Albertina muito preocupada questiona:
- O que vai fazer minha irmã? Não vai afrontar a nossa dona novamente?
- Eu já sou uma morta viva nessa terra minha irmã, aconteça o que acontecer, amanhã eu estarei morta antes do almoço. Eu preciso passar alguma mensagem. Como te disse, eu vou morrer, minha alma que eles dizem que eu não tenho por ser negra, mas que eu tenho certeza que tenho, eu sei que se vai, mas a minha ideia ficará no coração de vocês e sei que um dia ela irá se cristalizar, porque uma ideia nunca morre. Diz Justina em tom decidido.
- Eu tenho medo dessas suas ações minha irmã. Responde Albertina demonstrando receio, quando Justina complementa a sua fala:
- O medo nos aprisiona Albertina, um dia você entenderá isso. Lembre-se, o pássaro só sente a liberdade do voo quando ele se arrisca e perde o medo de voar.
Após aquela fala de Justina, Albertina, Josias e todos que estavam naquele espaço a descansar, incluindo os demais escravos que ficavam naquele porão, ficam a refletir sobre a frase daquela mulher. Justina estava decidida a colocar para todos a importância do sonho pela liberdade.
Na parte de cima daquela casa, Scarlett passa aquele dia feliz da vida. Em sua mente a sua vitória perante a Justina, seria finalmente alcançada. Ela decidiu não avisar nada para Murilo, pois não queria que ele tentasse salvar aquela escrava. Pediu para que Tenório ficasse de olho nele e aquele homem combinou com Murilo de irem a cidade para trazer algumas mercadorias, evitando que ele soubesse que a sua amada seria castigada no dia seguinte, provavelmente, até a morte.
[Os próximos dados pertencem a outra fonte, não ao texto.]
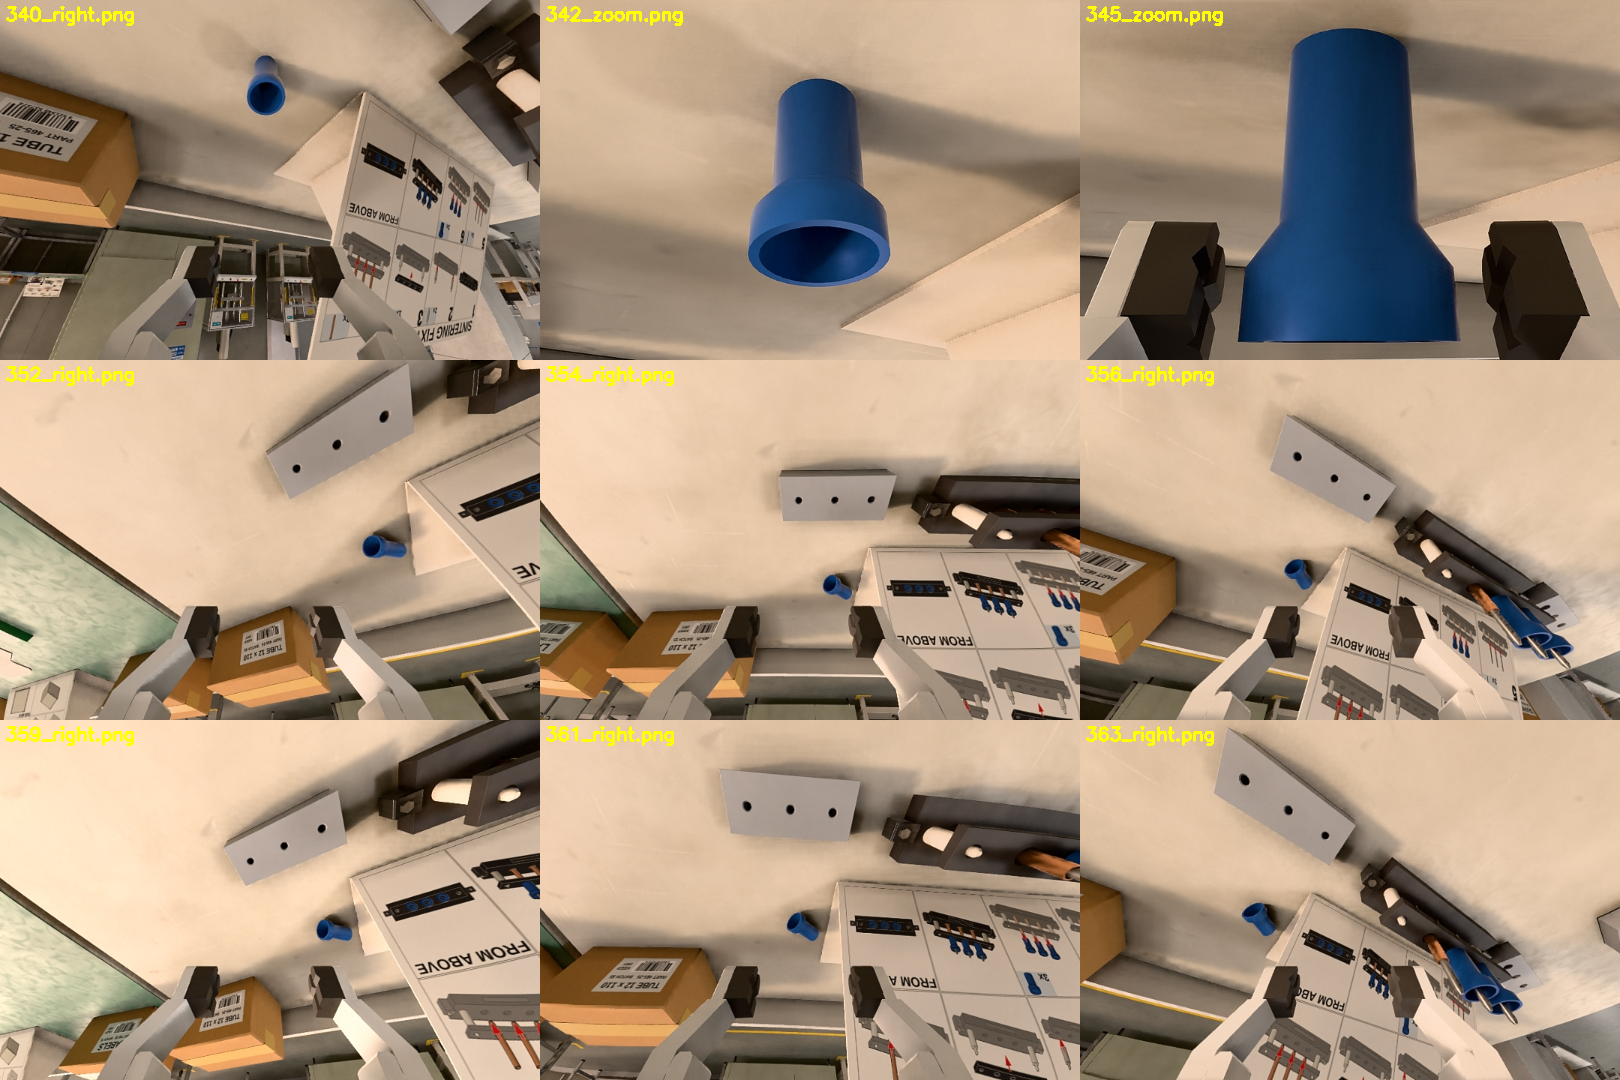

Antes de dormir, Scarlett sorria várias vezes, pensando que na manhã do dia seguinte ela teria a sua vitória final ao acabar com a vida daquela escrava, que a desafiou por tantas vezes, perante todos. O seu poder a partir daquele momento seria ainda mais reconhecido pelos seus escravos, que iriam descobrir do que ela era capaz. Na concepção de Scarlett, depois que ela matasse aquela escrava na frente de todos, eles jamais seriam ousariam contrariá-la, pois ficariam com um medo extremo de terem o mesmo destino que Justina teve. Ela vai dormir naquela noite sonhando com o dia seguinte, no momento em que pegaria naquele chicote e faria o que sempre sonhou enquanto esteve casada com Francisco, castigaria aquela escrava até a morte!